On June 20, the Japanese government released a report on an expert team's verification of the process for creating then Chief Cabinet Secretary Yohei Kono's statement in 1993 admitting to coercive recruitment of comfort women during war. Since reading the report, I have been outraged, not at South Korea that intervened in the wording of the statement but at Japanese Foreign Ministry officials who have failed to prevent the Kono statement from leading the comfort women problem to greatly damage the reputation of Japan and our predecessors. They have refused to admit their diplomatic failure. I feel angry at their being irresponsible and tricky.
Failed apology diplomacy should be verified
The verification came after National Diet lawmakers suspected that Japanese officials consulted with the South Korean government on the wording of the statement during the process for creating the statement. As well as Kono, those in charge of creating the statement, including Sakutaro Tanino, then head of the Cabinet Councilors' Office on External Affairs, had flatly denied such consultations. In January this year, however, The Sankei Shimbun scooped that government records pointed to such Japan-South Korea consultations. Opposition party lawmakers then inquired the government about the newspaper story, leading the government to verify the process.
Nevertheless, the verification report failed to touch on the key point of whether Kono or Tanino, a former senior Foreign Ministry official, told a lie. Instead, it said the Japanese side refused to pervert the facts while making minimum concessions to South Korea's unreasonable demands. The report represented only the government's self-justification.
The expert group also verified Japan-South Korea negotiations on the payment of "atonement money" by the Asian Women's Fund to former comfort women, which had not been raised as an issue at the Diet. The report indicated that while Japan faithfully collected contributions and attempted to transfer them to former comfort women, the South Koran government's frequent policy changes led Japan to fail to do so.

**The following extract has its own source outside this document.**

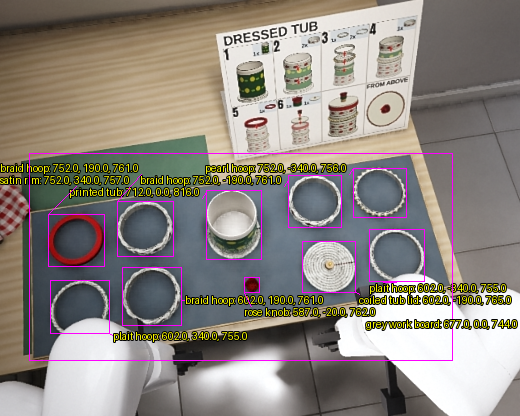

Subject to the verification should have been what Japan apologized to South Korea for through then Japanese Prime Minister Kiichi Miyazawa's visit to South Korea in January 1992, the 1993 Kono statement and the Asian Women's Fund that was in operation between 1995 and 2002. Whether Japan's reputation was protected should also have been verified.
Miyazawa apologized eight times during his South Korean visit even at a time when the Japanese government had not investigated whether any Japanese officials had coercively recruited comfort women during the war. He apologized only in ad hoc response to Japanese and South Korean public opinions manipulated by anti-Japan groups. The Foreign Ministry’s apology diplomacy, where Japanese leaders were advised to apologize for what had yet to be verified, has already failed. The government should verify the process of the failure and specify who were responsible for the failure.
Prime minister-controlled unit required
This is Japan’s internal problem. Without verifying the diplomatic failure process, the government has explained that the Foreign Ministry fared well in response to South Korea’s unreasonable demands. Such explanation is unhelpful and harmful. The government is required to verify why it has failed to respond effectively to the false propaganda that Japan had had 200,000 sex slaves. To this end, the government must create a unit to protect Japan’s honor, excluding Foreign Ministry bureaucrats. It can learn from the present system where the minister and headquarters for the problem of North Korea’s abduction of Japanese citizens are put under direct control by the prime minister.
Tsutomu Nishioka is Planning Committee Member, Japan Institute for National Fundamentals, and Professor at Tokyo Christian University.